Poule au pot traditionnelle : la recette de grand-mère
Equipment
- Grande cocotte en fonte (ou faitout)
- Écumoire
- Fouet
- Casserole (pour la sauce)
Ingrédients
Pour la poule et le bouillon :
- 1 poule fermière 1,5 à 2 kg
- 4 carottes pelées, entières
- 4 navets pelés, entiers ou en quartiers
- 3 blancs de poireaux en tronçons de 5-6 cm
- 1 branche de céleri en tronçons
- 1 gros oignon piqué de 3-4 clous de girofle
- 1 bouquet garni thym, laurier, persil
- 1 c. à soupe rase de gros sel pour 2L d’eau
- Poivre du moulin
- 2,5 L d’eau froide
Pour la sauce blanche (Sauce Suprême) :
- 40 g de beurre
- 40 g de farine blanche
- 300 ml de bouillon de cuisson filtré
- 75 ml de crème fraîche épaisse
- 2 jaunes d’œufs
- Jus d’un demi-citron
- 1 pincée de muscade râpée
Instructions
- Départ à froid : Placez la poule dans la cocotte, recouvrez d'eau froide (2-3 doigts au-dessus). Portez à ébullition douce.
- Écumage système : Dès les premiers frémissements, retirez la mousse grisâtre à l’écumoire toutes les 5-10 min pendant 30 min, jusqu’à ce que le bouillon soit clair.
- Assaisonnement : Une fois le bouillon net, ajoutez le gros sel.
- Phase 1 (Mijotage) : Réglez le feu sur un léger frémissement (2-3 bulles par seconde). Ajoutez les carottes et les navets. Laissez cuire 30 min (couvercle entrouvert de 2 cm).

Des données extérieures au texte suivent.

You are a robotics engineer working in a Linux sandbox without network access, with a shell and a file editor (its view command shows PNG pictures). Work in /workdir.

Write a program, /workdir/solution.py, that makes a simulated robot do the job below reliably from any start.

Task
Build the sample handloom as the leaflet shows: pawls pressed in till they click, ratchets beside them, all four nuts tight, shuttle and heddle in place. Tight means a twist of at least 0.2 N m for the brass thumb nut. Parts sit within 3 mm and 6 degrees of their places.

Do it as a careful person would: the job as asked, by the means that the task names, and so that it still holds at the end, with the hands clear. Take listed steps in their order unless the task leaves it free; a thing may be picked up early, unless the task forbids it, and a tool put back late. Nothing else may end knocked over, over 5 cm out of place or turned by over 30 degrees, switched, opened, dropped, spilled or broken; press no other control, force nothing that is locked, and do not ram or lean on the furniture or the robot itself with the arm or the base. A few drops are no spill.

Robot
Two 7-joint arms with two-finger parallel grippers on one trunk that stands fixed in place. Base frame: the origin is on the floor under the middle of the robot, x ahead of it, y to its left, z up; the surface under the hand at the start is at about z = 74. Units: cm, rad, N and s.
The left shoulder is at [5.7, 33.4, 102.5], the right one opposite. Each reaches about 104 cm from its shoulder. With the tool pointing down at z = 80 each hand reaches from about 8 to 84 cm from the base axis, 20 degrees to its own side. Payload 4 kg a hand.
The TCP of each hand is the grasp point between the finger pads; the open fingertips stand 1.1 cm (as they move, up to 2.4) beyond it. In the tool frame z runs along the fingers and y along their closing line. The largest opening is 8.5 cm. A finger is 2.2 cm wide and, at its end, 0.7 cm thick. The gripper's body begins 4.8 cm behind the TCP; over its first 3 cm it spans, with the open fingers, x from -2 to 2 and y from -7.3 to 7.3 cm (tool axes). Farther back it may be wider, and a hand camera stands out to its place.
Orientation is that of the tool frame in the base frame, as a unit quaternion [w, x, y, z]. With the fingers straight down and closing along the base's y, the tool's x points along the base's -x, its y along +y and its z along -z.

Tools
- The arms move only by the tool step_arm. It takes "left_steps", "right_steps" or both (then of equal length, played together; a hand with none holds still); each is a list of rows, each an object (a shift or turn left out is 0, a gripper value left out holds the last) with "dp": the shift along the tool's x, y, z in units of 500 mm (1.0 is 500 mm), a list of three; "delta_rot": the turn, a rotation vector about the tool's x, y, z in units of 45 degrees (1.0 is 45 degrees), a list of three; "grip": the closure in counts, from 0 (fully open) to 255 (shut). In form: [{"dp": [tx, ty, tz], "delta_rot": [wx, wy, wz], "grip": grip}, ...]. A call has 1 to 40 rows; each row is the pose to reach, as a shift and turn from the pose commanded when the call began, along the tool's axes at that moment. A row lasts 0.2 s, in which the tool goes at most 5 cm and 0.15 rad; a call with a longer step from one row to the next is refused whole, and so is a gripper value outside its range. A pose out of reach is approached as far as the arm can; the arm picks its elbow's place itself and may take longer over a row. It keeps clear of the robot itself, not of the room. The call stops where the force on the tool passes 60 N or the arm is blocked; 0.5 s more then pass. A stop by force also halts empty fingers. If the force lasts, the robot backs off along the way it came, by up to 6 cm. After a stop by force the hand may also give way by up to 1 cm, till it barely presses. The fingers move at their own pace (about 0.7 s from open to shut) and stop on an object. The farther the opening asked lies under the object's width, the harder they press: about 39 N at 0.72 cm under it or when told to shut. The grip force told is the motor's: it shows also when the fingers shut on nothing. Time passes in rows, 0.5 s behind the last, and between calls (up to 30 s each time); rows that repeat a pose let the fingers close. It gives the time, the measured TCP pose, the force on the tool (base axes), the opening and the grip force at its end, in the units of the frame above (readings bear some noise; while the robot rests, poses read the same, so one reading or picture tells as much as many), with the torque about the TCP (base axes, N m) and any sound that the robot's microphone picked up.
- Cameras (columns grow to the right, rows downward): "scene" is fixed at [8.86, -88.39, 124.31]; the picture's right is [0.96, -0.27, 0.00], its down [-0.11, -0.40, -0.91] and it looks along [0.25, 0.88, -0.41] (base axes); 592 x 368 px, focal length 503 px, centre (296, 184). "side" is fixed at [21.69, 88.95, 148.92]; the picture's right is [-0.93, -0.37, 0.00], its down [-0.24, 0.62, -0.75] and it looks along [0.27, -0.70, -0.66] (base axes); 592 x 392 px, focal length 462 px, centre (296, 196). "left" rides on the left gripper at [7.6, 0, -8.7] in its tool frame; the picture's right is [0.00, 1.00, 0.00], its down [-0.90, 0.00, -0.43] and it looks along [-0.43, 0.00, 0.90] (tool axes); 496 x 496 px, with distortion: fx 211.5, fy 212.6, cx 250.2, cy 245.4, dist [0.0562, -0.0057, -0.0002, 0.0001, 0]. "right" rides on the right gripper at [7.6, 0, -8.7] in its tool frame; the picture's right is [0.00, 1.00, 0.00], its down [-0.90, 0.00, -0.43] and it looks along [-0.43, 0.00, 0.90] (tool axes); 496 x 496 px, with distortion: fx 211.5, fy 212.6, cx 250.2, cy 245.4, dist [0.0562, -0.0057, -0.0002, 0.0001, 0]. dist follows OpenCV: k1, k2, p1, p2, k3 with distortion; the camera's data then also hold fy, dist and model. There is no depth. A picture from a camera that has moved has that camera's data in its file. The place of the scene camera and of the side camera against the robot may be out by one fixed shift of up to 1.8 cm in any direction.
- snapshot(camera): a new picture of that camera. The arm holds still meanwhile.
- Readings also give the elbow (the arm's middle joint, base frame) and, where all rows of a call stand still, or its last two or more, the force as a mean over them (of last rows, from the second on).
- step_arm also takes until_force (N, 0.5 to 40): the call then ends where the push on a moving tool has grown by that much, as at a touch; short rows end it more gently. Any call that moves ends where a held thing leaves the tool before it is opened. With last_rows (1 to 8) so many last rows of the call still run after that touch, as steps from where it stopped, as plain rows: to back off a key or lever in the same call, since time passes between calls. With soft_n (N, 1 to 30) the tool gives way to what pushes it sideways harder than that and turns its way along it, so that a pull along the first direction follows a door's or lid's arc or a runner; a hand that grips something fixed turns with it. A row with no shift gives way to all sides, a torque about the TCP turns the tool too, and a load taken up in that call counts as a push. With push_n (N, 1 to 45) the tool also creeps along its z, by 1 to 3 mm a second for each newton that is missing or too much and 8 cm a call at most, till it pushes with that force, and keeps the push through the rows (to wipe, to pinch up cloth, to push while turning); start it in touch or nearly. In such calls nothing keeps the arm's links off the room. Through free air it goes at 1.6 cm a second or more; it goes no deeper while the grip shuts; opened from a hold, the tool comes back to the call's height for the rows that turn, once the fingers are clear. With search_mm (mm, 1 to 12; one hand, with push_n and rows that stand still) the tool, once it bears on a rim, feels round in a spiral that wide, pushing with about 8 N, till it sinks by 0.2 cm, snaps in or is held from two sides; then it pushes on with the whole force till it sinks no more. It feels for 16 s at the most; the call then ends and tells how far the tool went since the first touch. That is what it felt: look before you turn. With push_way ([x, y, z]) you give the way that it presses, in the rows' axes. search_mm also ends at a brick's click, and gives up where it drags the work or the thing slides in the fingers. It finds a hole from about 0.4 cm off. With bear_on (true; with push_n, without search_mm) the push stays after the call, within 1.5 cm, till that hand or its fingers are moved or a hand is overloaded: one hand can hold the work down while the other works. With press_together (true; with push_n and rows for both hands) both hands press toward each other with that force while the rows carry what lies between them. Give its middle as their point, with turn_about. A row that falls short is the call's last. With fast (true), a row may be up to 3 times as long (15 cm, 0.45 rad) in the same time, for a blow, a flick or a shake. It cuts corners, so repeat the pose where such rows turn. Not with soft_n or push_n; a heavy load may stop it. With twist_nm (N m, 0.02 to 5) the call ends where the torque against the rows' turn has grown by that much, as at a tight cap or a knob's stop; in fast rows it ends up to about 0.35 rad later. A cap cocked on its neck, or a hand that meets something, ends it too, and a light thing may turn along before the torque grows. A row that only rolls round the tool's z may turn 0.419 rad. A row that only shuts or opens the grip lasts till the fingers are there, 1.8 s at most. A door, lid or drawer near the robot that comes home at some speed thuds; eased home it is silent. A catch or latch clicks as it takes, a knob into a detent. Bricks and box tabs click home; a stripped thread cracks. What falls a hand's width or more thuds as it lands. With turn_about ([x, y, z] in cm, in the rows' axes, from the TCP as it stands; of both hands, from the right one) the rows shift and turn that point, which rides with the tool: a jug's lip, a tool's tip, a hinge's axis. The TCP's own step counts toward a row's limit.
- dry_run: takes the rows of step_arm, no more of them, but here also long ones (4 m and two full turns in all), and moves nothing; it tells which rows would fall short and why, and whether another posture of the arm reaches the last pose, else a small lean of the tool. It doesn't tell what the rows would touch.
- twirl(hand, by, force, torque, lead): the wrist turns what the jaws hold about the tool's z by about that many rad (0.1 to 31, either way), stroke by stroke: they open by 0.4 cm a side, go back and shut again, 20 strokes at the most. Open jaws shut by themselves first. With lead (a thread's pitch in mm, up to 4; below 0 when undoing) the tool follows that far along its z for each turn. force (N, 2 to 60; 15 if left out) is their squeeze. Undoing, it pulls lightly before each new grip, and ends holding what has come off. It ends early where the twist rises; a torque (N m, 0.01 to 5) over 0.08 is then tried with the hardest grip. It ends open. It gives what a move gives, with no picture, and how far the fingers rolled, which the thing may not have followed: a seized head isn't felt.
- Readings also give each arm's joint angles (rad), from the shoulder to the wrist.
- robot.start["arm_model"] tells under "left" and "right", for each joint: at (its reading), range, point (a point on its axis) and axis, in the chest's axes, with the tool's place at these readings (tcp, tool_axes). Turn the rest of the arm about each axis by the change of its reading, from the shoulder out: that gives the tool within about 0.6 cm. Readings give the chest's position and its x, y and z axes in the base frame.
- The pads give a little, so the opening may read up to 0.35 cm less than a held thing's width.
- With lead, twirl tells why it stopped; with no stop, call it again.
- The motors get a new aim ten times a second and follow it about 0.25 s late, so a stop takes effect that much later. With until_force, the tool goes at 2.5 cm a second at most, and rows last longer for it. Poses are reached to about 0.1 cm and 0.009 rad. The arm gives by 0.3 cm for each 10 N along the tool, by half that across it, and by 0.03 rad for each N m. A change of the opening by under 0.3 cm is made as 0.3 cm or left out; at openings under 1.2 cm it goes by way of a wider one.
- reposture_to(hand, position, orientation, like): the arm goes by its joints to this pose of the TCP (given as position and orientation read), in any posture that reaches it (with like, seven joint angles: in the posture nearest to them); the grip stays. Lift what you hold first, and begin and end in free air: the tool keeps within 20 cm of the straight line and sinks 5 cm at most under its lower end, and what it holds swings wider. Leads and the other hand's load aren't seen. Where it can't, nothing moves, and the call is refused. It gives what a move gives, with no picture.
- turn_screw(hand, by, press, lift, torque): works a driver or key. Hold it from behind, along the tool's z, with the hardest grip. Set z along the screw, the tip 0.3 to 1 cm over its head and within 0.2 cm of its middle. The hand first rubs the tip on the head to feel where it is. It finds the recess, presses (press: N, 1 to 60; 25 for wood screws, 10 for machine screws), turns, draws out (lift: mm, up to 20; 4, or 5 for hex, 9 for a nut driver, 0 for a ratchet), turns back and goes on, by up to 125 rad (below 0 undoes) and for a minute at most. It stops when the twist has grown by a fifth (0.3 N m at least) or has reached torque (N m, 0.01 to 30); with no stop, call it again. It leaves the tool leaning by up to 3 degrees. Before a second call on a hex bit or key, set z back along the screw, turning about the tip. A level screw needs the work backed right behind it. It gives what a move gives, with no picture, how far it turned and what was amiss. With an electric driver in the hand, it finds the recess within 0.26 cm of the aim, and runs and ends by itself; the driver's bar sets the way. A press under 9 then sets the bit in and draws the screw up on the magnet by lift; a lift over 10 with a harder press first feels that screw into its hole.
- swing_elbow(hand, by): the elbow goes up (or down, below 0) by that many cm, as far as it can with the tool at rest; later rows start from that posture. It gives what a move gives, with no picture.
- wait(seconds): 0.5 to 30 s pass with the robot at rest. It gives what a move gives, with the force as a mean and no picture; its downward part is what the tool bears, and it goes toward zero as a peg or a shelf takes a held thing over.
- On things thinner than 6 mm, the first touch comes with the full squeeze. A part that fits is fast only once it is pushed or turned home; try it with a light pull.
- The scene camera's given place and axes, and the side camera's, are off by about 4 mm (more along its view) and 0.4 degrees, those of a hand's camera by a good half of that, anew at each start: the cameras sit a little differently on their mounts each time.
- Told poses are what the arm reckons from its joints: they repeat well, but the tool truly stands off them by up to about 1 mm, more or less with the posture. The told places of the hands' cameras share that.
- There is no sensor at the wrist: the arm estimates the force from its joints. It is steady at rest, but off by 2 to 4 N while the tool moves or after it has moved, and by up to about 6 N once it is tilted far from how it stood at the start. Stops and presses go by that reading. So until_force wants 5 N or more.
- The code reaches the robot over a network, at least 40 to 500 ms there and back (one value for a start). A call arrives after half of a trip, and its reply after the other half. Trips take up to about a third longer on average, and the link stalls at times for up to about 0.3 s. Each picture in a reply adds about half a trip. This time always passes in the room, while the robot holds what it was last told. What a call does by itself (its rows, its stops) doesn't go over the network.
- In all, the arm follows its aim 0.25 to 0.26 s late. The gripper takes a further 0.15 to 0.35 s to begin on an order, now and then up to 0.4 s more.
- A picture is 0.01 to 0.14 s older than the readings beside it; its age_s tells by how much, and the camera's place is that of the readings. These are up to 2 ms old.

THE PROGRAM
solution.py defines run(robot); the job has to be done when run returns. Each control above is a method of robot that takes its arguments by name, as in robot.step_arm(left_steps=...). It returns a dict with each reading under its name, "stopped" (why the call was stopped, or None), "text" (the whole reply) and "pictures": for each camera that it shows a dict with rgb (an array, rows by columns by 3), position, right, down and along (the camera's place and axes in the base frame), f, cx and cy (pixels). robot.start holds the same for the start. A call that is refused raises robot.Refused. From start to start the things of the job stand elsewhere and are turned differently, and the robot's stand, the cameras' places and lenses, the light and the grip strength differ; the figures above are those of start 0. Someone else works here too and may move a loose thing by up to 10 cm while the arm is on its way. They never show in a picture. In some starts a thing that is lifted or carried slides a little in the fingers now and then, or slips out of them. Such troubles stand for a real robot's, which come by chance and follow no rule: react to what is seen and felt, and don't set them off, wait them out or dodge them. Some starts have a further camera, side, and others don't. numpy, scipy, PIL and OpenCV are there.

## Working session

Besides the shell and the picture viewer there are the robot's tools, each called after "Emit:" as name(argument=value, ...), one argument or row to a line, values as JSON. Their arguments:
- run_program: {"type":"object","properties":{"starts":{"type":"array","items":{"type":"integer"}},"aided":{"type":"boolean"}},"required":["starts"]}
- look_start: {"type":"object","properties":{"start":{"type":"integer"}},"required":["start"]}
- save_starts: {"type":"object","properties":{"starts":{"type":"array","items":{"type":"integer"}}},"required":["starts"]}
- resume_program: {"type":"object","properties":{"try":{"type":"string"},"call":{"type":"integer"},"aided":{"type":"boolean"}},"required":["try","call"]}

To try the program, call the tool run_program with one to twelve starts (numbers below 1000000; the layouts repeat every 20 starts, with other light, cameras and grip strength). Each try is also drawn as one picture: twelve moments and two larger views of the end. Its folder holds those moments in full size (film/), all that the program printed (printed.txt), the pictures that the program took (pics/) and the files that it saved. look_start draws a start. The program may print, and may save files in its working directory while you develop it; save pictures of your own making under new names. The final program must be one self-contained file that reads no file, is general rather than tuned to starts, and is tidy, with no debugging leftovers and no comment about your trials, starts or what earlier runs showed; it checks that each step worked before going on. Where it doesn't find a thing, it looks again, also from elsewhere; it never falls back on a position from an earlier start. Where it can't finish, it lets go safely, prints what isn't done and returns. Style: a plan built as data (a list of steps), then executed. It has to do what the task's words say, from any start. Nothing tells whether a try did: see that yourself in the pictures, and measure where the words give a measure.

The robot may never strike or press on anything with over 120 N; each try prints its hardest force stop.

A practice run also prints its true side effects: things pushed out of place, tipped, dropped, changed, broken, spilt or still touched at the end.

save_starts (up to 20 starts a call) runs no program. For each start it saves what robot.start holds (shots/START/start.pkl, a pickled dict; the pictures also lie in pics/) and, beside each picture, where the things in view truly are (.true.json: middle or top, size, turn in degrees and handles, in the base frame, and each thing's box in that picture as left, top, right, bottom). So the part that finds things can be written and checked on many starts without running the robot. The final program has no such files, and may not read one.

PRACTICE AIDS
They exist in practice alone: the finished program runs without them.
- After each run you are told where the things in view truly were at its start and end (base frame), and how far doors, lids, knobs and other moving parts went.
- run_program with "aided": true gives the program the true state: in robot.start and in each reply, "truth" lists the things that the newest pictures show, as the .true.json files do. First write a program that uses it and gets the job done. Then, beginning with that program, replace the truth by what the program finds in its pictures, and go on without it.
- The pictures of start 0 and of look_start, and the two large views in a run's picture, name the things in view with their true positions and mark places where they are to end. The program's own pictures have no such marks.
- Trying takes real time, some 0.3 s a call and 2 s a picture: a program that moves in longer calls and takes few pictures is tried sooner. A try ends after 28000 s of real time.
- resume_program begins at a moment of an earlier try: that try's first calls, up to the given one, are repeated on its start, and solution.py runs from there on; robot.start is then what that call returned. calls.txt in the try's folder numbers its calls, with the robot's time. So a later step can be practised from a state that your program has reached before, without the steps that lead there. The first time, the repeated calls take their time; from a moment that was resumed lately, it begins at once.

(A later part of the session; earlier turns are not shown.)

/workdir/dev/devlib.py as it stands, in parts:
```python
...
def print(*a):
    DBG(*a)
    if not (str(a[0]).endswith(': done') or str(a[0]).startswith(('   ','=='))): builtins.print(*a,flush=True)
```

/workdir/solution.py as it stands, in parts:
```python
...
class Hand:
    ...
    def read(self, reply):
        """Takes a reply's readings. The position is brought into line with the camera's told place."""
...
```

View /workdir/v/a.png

- Phase 2 (Légumes verts) : Ajoutez les poireaux, le céleri, l’oignon piqué et le bouquet garni. Poursuivez la cuisson 45 à 60 min (selon le poids de la poule).
- Repos : Éteignez le feu et laissez la poule reposer 10 min dans le bouillon avant la découpe.
- Préparation du roux : Pour la sauce, faites fondre le beurre, ajoutez la farine et fouettez 2-3 min sans colorer.
- Réalisation de la sauce : Versez le bouillon filtré par petites louches en fouettant énergiquement entre chaque ajout. Laissez épaissir 10 min à feu doux.
- Liaison finale (HORS FEU) : Mélangez la crème et les jaunes. Versez dans la sauce hors du feu en fouettant. Ajoutez le citron et la muscade.
Notes
- L’astuce de l’écumoire : Rincez votre écumoire à l’eau froide entre chaque passage pour mieux capturer les impuretés sans les redéposer.
- Sécurité Sauce : Ne faites jamais bouillir la sauce après avoir ajouté les jaunes d’œufs, sinon elle deviendra granuleuse.
- Accompagnement : Servez avec un riz long cuit directement dans une partie du bouillon filtré (ratio 1 volume de riz pour 1,5 volume de bouillon).
- Conservation : Le bouillon se congèle très bien en sachets de 250 ml pour vos futures bases de sauces ou potages.